Aucun, sinon ceux qui s'emmêlent dans les souvenirs,
les nostalgies et les mythologies d'un auteur à l'âme et
à la plume vagabondes, dont les récits ne dédaignent
ni la prose administrative ni le dodécasyllabe
académique... De ces rencontres imprévues naît
toutefois une dialectique de l'enracinement et de la
liberté dont le lecteur aura sans doute peine à déterminer
si elle relève d'un «anarchisme de droite» ou d'un
«traditionalisme de gauche», si tant est que cette distinction
ait une quelconque importance.
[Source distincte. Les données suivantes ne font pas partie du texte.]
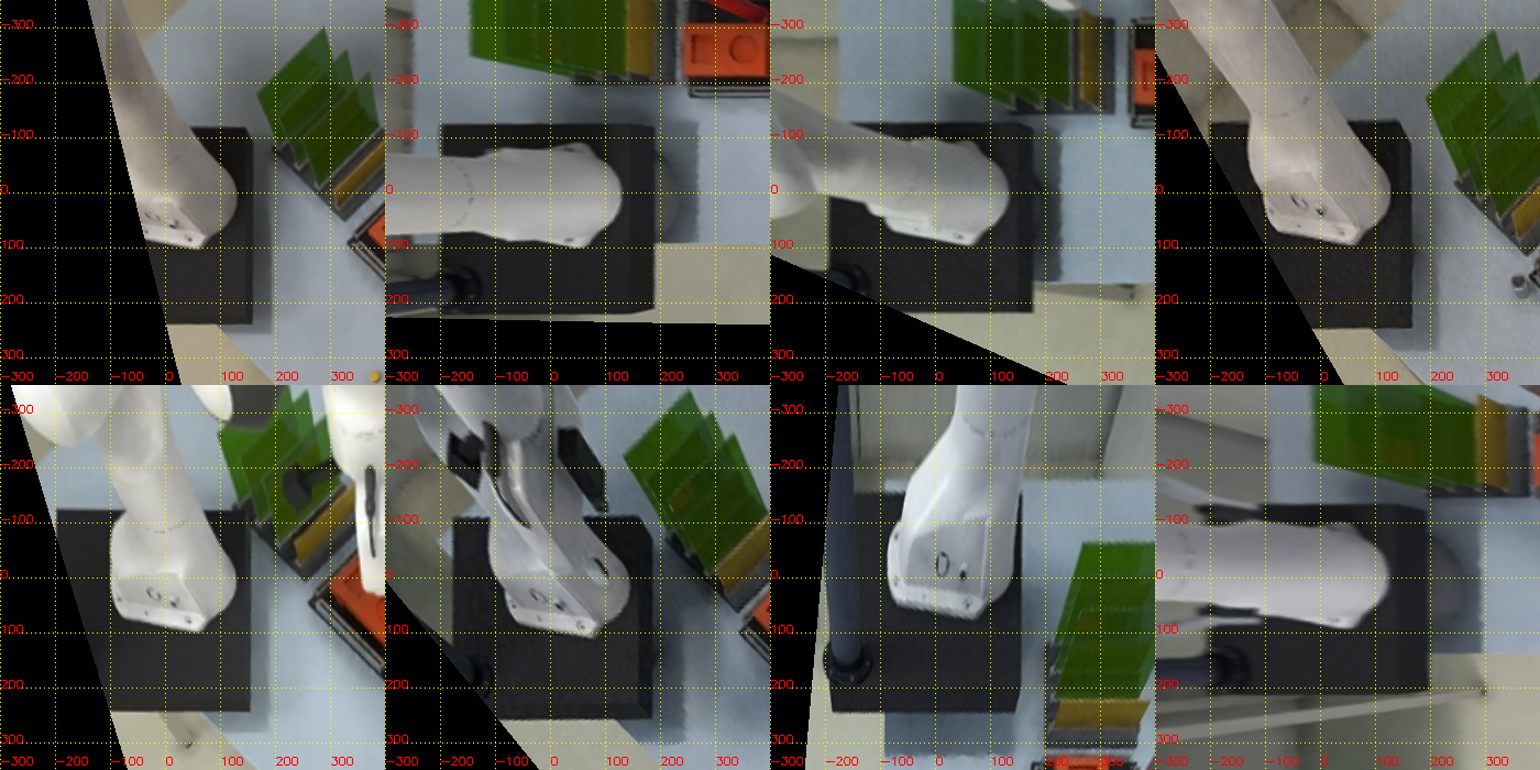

Dès lors le
lecteur comprendra peut-être mieux l'adhésion de l'auteur
aux idées de Mai 68, telles qu'il les a vécues, à la
lumière de son attachement immémorial au berceau de
ses aïeux et de son amour pour ses petits-enfants. L'art
d'être grand-père serait-il alors le meilleur antidote à la
modernité et la meilleure propédeutique à la révolution
? Quarante ans après les «événements» de Mai
68, telle est, en tout cas, la leçon que l'on pourra retirer
de ce singulier petit livre. Lequel apporte, par la même
occasion, un éclairage tout à fait inattendu sur ces
«événements» si décriés...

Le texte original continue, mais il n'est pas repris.